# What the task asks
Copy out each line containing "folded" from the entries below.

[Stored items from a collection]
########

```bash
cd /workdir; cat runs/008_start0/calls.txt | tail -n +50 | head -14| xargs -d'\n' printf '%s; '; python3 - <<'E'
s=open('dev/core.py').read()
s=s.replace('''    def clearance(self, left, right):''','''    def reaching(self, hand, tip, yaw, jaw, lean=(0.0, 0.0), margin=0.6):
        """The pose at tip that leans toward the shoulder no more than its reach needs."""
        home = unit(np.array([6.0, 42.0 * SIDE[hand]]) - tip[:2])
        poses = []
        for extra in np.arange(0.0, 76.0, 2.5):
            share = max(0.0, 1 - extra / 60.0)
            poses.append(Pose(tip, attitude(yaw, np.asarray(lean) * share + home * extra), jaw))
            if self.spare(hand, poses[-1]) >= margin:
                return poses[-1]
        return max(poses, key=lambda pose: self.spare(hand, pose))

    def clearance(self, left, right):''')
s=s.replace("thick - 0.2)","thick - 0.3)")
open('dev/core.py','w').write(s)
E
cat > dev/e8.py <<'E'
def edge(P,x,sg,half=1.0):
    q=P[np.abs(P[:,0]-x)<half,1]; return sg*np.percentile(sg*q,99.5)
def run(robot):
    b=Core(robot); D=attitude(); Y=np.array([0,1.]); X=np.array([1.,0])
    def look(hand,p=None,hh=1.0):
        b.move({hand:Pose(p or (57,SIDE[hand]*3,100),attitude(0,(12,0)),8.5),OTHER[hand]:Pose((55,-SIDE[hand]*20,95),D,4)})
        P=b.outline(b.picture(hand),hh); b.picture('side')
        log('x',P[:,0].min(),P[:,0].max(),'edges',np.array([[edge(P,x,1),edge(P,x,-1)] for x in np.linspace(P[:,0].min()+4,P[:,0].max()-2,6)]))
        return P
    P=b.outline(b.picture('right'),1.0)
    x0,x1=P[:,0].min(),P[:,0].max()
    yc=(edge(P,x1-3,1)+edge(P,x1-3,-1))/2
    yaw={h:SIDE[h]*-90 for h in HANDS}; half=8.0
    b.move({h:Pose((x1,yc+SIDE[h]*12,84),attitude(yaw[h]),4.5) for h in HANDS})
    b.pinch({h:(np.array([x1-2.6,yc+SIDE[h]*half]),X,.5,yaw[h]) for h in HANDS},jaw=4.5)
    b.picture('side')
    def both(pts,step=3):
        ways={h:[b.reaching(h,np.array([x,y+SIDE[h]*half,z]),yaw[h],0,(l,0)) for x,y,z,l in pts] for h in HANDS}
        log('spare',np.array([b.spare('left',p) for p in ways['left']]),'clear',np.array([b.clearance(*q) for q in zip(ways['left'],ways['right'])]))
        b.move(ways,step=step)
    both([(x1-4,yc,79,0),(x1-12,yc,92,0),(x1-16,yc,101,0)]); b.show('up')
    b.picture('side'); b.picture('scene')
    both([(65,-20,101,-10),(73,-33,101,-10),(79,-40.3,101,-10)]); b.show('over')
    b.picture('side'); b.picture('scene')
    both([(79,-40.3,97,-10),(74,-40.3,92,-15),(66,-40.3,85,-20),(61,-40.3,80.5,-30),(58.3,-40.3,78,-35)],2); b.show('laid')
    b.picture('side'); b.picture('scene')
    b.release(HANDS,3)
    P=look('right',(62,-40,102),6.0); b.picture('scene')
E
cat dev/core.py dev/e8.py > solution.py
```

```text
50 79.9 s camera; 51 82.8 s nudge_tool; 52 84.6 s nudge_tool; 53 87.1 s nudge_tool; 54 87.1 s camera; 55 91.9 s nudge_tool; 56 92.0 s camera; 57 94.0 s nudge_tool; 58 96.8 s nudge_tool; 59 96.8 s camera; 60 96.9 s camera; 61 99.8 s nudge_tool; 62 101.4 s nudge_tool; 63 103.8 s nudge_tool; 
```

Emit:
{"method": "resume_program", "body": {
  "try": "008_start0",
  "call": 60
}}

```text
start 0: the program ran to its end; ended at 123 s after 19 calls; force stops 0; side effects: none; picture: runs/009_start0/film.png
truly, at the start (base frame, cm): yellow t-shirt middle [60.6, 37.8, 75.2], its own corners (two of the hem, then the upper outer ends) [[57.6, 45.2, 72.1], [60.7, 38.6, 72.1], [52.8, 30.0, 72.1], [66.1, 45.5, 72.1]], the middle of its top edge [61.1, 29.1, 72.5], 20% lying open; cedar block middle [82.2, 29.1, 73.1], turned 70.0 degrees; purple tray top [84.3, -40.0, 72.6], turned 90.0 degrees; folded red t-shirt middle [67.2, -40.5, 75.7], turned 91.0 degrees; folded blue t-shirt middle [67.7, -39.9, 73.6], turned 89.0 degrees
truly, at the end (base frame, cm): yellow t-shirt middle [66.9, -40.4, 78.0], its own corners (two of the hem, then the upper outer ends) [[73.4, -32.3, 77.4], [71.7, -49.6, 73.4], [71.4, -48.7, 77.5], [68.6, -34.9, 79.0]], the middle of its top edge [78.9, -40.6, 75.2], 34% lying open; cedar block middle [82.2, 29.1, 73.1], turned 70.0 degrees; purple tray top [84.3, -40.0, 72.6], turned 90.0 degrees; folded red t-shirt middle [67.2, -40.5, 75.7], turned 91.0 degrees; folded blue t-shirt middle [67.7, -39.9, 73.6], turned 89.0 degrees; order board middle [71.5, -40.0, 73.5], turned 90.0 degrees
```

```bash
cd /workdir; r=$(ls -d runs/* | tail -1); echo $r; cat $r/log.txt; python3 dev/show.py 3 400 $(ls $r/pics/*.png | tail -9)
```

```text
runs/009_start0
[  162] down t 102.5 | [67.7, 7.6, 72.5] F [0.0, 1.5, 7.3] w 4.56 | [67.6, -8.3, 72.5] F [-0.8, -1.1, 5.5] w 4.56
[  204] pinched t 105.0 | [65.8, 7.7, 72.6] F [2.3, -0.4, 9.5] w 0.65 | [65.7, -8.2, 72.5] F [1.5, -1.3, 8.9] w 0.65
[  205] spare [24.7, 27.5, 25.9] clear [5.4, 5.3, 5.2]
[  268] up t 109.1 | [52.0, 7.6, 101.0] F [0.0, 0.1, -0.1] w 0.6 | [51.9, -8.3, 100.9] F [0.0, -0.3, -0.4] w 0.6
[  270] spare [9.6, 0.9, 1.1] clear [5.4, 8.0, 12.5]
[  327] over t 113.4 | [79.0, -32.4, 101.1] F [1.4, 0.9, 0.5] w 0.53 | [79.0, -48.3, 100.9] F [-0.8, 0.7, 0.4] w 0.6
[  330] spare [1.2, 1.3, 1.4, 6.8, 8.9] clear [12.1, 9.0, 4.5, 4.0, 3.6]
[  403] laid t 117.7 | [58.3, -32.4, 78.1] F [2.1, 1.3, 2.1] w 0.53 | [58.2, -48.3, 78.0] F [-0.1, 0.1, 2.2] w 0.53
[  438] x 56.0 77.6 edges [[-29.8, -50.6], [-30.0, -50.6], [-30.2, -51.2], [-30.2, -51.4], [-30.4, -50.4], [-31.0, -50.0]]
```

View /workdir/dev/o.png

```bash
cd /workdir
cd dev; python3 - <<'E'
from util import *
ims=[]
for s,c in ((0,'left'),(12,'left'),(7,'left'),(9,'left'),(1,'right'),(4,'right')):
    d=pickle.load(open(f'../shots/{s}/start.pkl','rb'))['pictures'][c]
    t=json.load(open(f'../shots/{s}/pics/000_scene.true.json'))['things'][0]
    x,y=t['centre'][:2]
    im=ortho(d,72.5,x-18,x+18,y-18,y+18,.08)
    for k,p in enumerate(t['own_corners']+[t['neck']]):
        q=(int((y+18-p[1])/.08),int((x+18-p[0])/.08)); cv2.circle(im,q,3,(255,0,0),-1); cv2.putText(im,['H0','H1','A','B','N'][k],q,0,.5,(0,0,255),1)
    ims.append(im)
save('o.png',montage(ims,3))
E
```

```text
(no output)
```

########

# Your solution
truly, at the start (base frame, cm): yellow t-shirt middle [60.6, 37.8, 75.2], its own corners (two of the hem, then the upper outer ends) [[57.6, 45.2, 72.1], [60.7, 38.6, 72.1], [52.8, 30.0, 72.1], [66.1, 45.5, 72.1]], the middle of its top edge [61.1, 29.1, 72.5], 20% lying open; cedar block middle [82.2, 29.1, 73.1], turned 70.0 degrees; purple tray top [84.3, -40.0, 72.6], turned 90.0 degrees; folded red t-shirt middle [67.2, -40.5, 75.7], turned 91.0 degrees; folded blue t-shirt middle [67.7, -39.9, 73.6], turned 89.0 degrees
truly, at the end (base frame, cm): yellow t-shirt middle [66.9, -40.4, 78.0], its own corners (two of the hem, then the upper outer ends) [[73.4, -32.3, 77.4], [71.7, -49.6, 73.4], [71.4, -48.7, 77.5], [68.6, -34.9, 79.0]], the middle of its top edge [78.9, -40.6, 75.2], 34% lying open; cedar block middle [82.2, 29.1, 73.1], turned 70.0 degrees; purple tray top [84.3, -40.0, 72.6], turned 90.0 degrees; folded red t-shirt middle [67.2, -40.5, 75.7], turned 91.0 degrees; folded blue t-shirt middle [67.7, -39.9, 73.6], turned 89.0 degrees; order board middle [71.5, -40.0, 73.5], turned 90.0 degrees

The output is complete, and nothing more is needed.